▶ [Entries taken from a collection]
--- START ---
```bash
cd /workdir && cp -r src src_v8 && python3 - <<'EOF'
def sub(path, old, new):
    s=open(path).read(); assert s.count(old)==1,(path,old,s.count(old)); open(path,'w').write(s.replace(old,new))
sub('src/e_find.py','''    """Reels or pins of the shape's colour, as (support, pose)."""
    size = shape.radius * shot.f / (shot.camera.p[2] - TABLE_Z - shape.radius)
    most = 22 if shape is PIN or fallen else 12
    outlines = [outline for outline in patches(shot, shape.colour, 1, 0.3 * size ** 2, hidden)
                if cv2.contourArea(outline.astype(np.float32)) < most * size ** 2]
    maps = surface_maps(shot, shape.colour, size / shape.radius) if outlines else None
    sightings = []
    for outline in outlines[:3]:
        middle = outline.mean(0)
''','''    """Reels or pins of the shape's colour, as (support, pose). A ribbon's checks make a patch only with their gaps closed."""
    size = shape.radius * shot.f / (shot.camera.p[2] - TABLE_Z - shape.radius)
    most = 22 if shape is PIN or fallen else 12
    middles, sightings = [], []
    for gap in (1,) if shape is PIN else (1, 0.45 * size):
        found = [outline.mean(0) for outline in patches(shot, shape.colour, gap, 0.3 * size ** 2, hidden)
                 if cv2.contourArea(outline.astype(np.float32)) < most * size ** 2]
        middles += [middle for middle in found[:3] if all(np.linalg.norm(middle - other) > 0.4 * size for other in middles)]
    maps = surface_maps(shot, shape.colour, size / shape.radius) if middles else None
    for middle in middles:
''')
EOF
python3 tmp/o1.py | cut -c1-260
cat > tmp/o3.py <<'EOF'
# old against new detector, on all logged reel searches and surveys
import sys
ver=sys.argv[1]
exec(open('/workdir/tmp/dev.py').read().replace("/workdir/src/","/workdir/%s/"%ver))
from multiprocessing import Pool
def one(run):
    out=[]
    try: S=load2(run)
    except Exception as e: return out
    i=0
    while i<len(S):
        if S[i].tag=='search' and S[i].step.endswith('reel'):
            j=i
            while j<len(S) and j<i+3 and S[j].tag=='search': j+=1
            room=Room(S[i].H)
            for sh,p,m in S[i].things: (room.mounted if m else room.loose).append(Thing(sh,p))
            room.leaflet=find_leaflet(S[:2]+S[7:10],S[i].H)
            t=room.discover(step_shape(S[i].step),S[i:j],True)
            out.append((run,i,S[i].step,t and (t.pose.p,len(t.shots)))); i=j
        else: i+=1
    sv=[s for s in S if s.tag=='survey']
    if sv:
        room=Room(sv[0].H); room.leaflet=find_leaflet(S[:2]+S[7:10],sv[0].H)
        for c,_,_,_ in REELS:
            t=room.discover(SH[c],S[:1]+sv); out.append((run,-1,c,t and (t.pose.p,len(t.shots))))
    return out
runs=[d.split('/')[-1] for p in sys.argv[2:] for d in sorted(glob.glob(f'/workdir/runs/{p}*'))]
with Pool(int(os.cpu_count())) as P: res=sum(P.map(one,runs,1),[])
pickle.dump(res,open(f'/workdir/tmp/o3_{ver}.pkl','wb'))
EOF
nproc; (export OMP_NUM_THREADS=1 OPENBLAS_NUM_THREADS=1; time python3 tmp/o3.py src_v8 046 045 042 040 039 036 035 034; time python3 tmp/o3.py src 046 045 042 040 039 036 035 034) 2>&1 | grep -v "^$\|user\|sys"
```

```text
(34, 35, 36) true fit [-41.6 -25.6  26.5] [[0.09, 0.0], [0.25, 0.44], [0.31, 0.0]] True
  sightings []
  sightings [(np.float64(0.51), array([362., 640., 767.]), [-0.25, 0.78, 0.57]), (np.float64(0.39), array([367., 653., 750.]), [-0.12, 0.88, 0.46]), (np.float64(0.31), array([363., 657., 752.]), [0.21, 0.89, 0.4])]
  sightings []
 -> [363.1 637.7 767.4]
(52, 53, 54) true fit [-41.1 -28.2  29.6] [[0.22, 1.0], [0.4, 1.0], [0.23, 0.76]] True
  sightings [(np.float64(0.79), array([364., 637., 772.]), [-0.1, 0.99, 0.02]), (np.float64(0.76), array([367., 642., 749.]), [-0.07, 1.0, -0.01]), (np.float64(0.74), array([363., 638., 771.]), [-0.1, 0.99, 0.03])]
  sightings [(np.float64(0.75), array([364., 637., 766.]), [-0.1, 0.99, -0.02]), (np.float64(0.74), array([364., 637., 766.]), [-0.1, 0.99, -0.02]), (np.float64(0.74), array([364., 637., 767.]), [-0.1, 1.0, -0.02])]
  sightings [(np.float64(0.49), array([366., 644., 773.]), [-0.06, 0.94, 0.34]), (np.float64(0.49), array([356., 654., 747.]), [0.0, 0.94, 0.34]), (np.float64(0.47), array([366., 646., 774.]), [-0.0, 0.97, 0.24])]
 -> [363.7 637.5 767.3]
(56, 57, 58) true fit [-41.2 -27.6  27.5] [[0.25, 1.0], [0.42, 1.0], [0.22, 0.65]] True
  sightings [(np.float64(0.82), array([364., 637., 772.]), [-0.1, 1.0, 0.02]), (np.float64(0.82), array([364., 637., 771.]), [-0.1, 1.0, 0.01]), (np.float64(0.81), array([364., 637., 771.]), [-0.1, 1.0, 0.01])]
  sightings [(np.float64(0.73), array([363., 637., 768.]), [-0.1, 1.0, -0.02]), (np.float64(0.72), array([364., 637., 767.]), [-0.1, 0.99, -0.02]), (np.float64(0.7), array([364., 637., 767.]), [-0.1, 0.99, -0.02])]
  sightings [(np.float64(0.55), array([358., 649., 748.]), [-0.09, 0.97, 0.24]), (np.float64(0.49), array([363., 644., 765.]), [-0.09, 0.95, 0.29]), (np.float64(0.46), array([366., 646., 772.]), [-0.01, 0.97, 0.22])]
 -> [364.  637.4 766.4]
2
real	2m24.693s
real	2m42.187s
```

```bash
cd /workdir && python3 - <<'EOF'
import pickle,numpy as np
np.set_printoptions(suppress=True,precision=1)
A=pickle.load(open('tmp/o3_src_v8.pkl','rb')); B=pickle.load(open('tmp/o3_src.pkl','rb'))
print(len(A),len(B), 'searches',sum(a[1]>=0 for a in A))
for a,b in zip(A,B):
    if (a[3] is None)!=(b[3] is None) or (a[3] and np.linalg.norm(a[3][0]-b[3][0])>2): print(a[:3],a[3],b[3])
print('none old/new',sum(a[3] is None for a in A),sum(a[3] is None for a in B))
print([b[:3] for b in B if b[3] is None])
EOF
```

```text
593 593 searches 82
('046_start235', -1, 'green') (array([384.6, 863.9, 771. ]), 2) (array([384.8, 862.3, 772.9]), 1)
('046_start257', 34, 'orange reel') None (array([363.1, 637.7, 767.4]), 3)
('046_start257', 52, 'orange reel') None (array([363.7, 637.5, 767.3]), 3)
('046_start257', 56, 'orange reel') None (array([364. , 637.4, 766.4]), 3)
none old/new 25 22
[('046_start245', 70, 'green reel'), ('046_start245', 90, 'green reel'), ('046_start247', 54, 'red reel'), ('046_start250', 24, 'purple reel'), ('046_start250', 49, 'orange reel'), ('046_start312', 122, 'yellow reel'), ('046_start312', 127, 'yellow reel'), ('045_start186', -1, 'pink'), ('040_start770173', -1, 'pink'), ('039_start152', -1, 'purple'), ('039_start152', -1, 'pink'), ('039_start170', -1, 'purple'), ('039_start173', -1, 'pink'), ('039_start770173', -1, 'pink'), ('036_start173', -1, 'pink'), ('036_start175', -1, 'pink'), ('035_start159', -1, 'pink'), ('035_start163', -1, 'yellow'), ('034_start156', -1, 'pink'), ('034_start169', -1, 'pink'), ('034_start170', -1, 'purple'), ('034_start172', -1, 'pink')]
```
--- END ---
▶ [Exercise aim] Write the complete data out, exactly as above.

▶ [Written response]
```bash
cd /workdir && cp -r src src_v8 && python3 - <<'EOF'
def sub(path, old, new):
    s=open(path).read(); assert s.count(old)==1,(path,old,s.count(old)); open(path,'w').write(s.replace(old,new))
sub('src/e_find.py','''    """Reels or pins of the shape's colour, as (support, pose)."""
    size = shape.radius * shot.f / (shot.camera.p[2] - TABLE_Z - shape.radius)
    most = 22 if shape is PIN or fallen else 12
    outlines = [outline for outline in patches(shot, shape.colour, 1, 0.3 * size ** 2, hidden)
                if cv2.contourArea(outline.astype(np.float32)) < most * size ** 2]
    maps = surface_maps(shot, shape.colour, size / shape.radius) if outlines else None
    sightings = []
    for outline in outlines[:3]:
        middle = outline.mean(0)
''','''    """Reels or pins of the shape's colour, as (support, pose). A ribbon's checks make a patch only with their gaps closed."""
    size = shape.radius * shot.f / (shot.camera.p[2] - TABLE_Z - shape.radius)
    most = 22 if shape is PIN or fallen else 12
    middles, sightings = [], []
    for gap in (1,) if shape is PIN else (1, 0.45 * size):
        found = [outline.mean(0) for outline in patches(shot, shape.colour, gap, 0.3 * size ** 2, hidden)
                 if cv2.contourArea(outline.astype(np.float32)) < most * size ** 2]
        middles += [middle for middle in found[:3] if all(np.linalg.norm(middle - other) > 0.4 * size for other in middles)]
    maps = surface_maps(shot, shape.colour, size / shape.radius) if middles else None
    for middle in middles:
''')
EOF
python3 tmp/o1.py | cut -c1-260
cat > tmp/o3.py <<'EOF'
# old against new detector, on all logged reel searches and surveys
import sys
ver=sys.argv[1]
exec(open('/workdir/tmp/dev.py').read().replace("/workdir/src/","/workdir/%s/"%ver))
from multiprocessing import Pool
def one(run):
    out=[]
    try: S=load2(run)
    except Exception as e: return out
    i=0
    while i<len(S):
        if S[i].tag=='search' and S[i].step.endswith('reel'):
            j=i
            while j<len(S) and j<i+3 and S[j].tag=='search': j+=1
            room=Room(S[i].H)
            for sh,p,m in S[i].things: (room.mounted if m else room.loose).append(Thing(sh,p))
            room.leaflet=find_leaflet(S[:2]+S[7:10],S[i].H)
            t=room.discover(step_shape(S[i].step),S[i:j],True)
            out.append((run,i,S[i].step,t and (t.pose.p,len(t.shots)))); i=j
        else: i+=1
    sv=[s for s in S if s.tag=='survey']
    if sv:
        room=Room(sv[0].H); room.leaflet=find_leaflet(S[:2]+S[7:10],sv[0].H)
        for c,_,_,_ in REELS:
            t=room.discover(SH[c],S[:1]+sv); out.append((run,-1,c,t and (t.pose.p,len(t.shots))))
    return out
runs=[d.split('/')[-1] for p in sys.argv[2:] for d in sorted(glob.glob(f'/workdir/runs/{p}*'))]
with Pool(int(os.cpu_count())) as P: res=sum(P.map(one,runs,1),[])
pickle.dump(res,open(f'/workdir/tmp/o3_{ver}.pkl','wb'))
EOF
nproc; (export OMP_NUM_THREADS=1 OPENBLAS_NUM_THREADS=1; time python3 tmp/o3.py src_v8 046 045 042 040 039 036 035 034; time python3 tmp/o3.py src 046 045 042 040 039 036 035 034) 2>&1 | grep -v "^$\|user\|sys"
```

```text
(34, 35, 36) true fit [-41.6 -25.6  26.5] [[0.09, 0.0], [0.25, 0.44], [0.31, 0.0]] True
  sightings []
  sightings [(np.float64(0.51), array([362., 640., 767.]), [-0.25, 0.78, 0.57]), (np.float64(0.39), array([367., 653., 750.]), [-0.12, 0.88, 0.46]), (np.float64(0.31), array([363., 657., 752.]), [0.21, 0.89, 0.4])]
  sightings []
 -> [363.1 637.7 767.4]
(52, 53, 54) true fit [-41.1 -28.2  29.6] [[0.22, 1.0], [0.4, 1.0], [0.23, 0.76]] True
  sightings [(np.float64(0.79), array([364., 637., 772.]), [-0.1, 0.99, 0.02]), (np.float64(0.76), array([367., 642., 749.]), [-0.07, 1.0, -0.01]), (np.float64(0.74), array([363., 638., 771.]), [-0.1, 0.99, 0.03])]
  sightings [(np.float64(0.75), array([364., 637., 766.]), [-0.1, 0.99, -0.02]), (np.float64(0.74), array([364., 637., 766.]), [-0.1, 0.99, -0.02]), (np.float64(0.74), array([364., 637., 767.]), [-0.1, 1.0, -0.02])]
  sightings [(np.float64(0.49), array([366., 644., 773.]), [-0.06, 0.94, 0.34]), (np.float64(0.49), array([356., 654., 747.]), [0.0, 0.94, 0.34]), (np.float64(0.47), array([366., 646., 774.]), [-0.0, 0.97, 0.24])]
 -> [363.7 637.5 767.3]
(56, 57, 58) true fit [-41.2 -27.6  27.5] [[0.25, 1.0], [0.42, 1.0], [0.22, 0.65]] True
  sightings [(np.float64(0.82), array([364., 637., 772.]), [-0.1, 1.0, 0.02]), (np.float64(0.82), array([364., 637., 771.]), [-0.1, 1.0, 0.01]), (np.float64(0.81), array([364., 637., 771.]), [-0.1, 1.0, 0.01])]
  sightings [(np.float64(0.73), array([363., 637., 768.]), [-0.1, 1.0, -0.02]), (np.float64(0.72), array([364., 637., 767.]), [-0.1, 0.99, -0.02]), (np.float64(0.7), array([364., 637., 767.]), [-0.1, 0.99, -0.02])]
  sightings [(np.float64(0.55), array([358., 649., 748.]), [-0.09, 0.97, 0.24]), (np.float64(0.49), array([363., 644., 765.]), [-0.09, 0.95, 0.29]), (np.float64(0.46), array([366., 646., 772.]), [-0.01, 0.97, 0.22])]
 -> [364.  637.4 766.4]
2
real	2m24.693s
real	2m42.187s
```

```bash
cd /workdir && python3 - <<'EOF'
import pickle,numpy as np
np.set_printoptions(suppress=True,precision=1)
A=pickle.load(open('tmp/o3_src_v8.pkl','rb')); B=pickle.load(open('tmp/o3_src.pkl','rb'))
print(len(A),len(B), 'searches',sum(a[1]>=0 for a in A))
for a,b in zip(A,B):
    if (a[3] is None)!=(b[3] is None) or (a[3] and np.linalg.norm(a[3][0]-b[3][0])>2): print(a[:3],a[3],b[3])
print('none old/new',sum(a[3] is None for a in A),sum(a[3] is None for a in B))
print([b[:3] for b in B if b[3] is None])
EOF
```

```text
593 593 searches 82
('046_start235', -1, 'green') (array([384.6, 863.9, 771. ]), 2) (array([384.8, 862.3, 772.9]), 1)
('046_start257', 34, 'orange reel') None (array([363.1, 637.7, 767.4]), 3)
('046_start257', 52, 'orange reel') None (array([363.7, 637.5, 767.3]), 3)
('046_start257', 56, 'orange reel') None (array([364. , 637.4, 766.4]), 3)
none old/new 25 22
[('046_start245', 70, 'green reel'), ('046_start245', 90, 'green reel'), ('046_start247', 54, 'red reel'), ('046_start250', 24, 'purple reel'), ('046_start250', 49, 'orange reel'), ('046_start312', 122, 'yellow reel'), ('046_start312', 127, 'yellow reel'), ('045_start186', -1, 'pink'), ('040_start770173', -1, 'pink'), ('039_start152', -1, 'purple'), ('039_start152', -1, 'pink'), ('039_start170', -1, 'purple'), ('039_start173', -1, 'pink'), ('039_start770173', -1, 'pink'), ('036_start173', -1, 'pink'), ('036_start175', -1, 'pink'), ('035_start159', -1, 'pink'), ('035_start163', -1, 'yellow'), ('034_start156', -1, 'pink'), ('034_start169', -1, 'pink'), ('034_start170', -1, 'purple'), ('034_start172', -1, 'pink')]
```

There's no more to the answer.